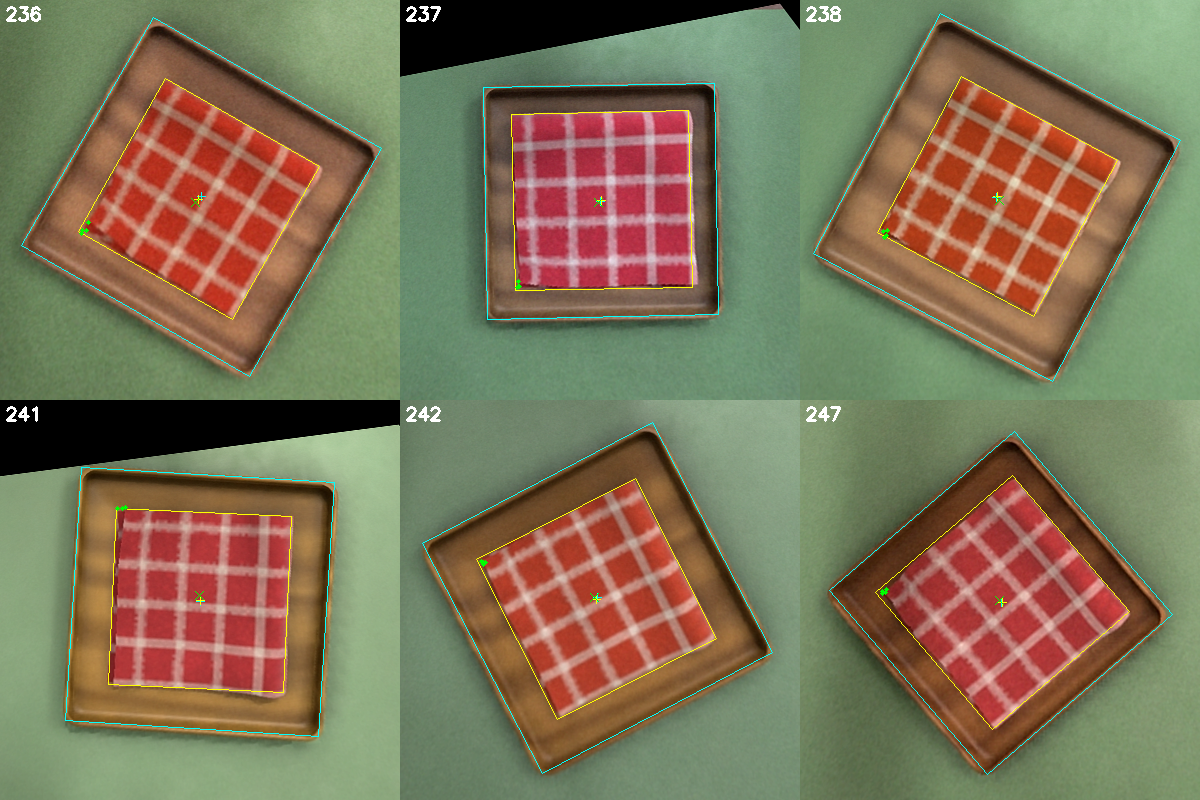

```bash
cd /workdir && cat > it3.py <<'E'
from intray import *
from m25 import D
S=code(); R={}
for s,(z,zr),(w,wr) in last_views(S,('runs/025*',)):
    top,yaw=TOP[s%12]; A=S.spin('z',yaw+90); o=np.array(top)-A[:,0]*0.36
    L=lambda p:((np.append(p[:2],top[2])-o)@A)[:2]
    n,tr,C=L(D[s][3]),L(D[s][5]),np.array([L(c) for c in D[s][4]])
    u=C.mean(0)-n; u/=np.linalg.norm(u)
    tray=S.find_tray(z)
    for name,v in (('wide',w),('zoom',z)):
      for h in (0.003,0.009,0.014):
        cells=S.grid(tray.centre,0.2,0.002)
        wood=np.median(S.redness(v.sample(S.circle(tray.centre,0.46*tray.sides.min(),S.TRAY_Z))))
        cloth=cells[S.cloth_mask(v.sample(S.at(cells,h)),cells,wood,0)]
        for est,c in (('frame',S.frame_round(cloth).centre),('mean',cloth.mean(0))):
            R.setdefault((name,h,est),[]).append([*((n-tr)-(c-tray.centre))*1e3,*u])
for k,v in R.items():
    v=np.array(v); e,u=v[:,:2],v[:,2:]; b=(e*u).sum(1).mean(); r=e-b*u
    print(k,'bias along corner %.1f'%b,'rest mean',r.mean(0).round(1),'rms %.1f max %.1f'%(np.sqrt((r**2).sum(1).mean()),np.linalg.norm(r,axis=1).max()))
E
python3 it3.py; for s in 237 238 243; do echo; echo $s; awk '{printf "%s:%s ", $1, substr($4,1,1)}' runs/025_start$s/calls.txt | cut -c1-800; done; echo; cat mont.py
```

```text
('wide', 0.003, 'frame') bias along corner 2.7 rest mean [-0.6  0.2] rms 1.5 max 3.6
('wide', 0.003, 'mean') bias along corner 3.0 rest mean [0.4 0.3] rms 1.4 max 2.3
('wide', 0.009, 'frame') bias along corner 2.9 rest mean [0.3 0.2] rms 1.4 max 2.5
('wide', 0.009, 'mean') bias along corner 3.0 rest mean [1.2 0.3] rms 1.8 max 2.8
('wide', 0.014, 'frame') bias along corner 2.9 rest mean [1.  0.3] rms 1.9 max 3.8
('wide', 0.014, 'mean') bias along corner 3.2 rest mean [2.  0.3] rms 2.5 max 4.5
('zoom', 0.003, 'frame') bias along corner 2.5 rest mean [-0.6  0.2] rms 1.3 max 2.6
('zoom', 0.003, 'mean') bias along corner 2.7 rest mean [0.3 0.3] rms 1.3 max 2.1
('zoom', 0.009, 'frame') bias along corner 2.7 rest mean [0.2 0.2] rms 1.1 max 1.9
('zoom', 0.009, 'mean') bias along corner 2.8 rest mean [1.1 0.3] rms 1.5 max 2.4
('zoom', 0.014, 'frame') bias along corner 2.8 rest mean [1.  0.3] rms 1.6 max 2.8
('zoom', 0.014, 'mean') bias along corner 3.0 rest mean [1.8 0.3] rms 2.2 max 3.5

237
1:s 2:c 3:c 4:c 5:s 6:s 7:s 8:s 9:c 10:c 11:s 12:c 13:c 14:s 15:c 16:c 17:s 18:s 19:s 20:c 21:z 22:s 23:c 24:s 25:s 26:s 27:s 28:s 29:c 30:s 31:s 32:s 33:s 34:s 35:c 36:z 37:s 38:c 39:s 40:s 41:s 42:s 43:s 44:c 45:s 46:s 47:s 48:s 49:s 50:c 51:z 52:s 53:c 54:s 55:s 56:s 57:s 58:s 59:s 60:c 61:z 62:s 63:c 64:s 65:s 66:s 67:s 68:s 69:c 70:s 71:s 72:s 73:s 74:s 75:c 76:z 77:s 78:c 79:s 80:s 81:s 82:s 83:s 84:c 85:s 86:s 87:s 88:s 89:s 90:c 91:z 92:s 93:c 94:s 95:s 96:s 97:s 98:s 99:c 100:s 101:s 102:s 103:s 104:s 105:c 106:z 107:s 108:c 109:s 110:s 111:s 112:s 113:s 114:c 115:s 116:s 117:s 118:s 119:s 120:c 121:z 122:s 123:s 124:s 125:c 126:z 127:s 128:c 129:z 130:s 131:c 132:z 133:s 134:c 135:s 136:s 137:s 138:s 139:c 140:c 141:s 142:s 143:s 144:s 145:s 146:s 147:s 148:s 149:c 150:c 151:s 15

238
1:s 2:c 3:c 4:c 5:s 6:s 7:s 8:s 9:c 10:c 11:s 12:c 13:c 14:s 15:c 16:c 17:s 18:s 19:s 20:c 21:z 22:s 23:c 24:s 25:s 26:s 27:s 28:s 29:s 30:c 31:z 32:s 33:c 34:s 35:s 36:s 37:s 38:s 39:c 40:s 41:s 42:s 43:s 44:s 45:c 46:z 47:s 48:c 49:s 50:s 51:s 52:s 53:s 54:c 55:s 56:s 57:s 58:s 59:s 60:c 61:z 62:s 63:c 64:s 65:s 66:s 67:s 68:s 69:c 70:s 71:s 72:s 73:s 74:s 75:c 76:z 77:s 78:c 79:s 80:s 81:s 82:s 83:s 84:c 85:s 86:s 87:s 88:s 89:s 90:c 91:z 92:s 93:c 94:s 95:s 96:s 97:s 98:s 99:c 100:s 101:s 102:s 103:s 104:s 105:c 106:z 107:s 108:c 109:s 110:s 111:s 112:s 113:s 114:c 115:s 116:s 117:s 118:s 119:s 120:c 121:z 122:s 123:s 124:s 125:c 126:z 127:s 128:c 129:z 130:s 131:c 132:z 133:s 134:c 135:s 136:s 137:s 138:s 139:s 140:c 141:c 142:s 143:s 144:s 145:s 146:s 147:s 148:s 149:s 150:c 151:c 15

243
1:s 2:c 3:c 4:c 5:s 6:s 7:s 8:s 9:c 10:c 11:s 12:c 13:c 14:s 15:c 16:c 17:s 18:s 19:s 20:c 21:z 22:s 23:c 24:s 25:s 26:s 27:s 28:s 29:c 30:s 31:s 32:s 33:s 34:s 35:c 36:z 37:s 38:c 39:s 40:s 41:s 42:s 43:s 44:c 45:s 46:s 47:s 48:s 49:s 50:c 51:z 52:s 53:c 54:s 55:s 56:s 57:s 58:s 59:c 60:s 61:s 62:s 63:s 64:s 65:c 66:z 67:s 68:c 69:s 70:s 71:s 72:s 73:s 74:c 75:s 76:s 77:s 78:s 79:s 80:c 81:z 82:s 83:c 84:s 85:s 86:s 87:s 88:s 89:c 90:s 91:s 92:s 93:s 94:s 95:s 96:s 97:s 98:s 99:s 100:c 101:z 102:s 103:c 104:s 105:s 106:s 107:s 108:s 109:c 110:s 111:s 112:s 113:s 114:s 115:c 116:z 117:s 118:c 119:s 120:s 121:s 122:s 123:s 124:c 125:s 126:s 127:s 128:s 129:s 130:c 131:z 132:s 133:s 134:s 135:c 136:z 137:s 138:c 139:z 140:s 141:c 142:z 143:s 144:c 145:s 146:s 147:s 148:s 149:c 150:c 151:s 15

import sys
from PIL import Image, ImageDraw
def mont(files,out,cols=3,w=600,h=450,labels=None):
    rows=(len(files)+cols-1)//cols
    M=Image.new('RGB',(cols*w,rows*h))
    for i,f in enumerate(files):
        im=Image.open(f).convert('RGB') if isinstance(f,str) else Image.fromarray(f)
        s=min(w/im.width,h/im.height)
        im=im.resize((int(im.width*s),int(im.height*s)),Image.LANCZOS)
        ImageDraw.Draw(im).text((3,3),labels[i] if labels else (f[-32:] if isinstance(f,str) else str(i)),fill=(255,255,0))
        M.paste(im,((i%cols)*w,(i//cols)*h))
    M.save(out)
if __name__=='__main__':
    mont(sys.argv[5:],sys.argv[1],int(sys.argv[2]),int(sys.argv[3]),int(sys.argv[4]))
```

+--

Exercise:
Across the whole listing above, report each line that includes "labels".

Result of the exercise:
def mont(files,out,cols=3,w=600,h=450,labels=None):
        ImageDraw.Draw(im).text((3,3),labels[i] if labels else (f[-32:] if isinstance(f,str) else str(i)),fill=(255,255,0))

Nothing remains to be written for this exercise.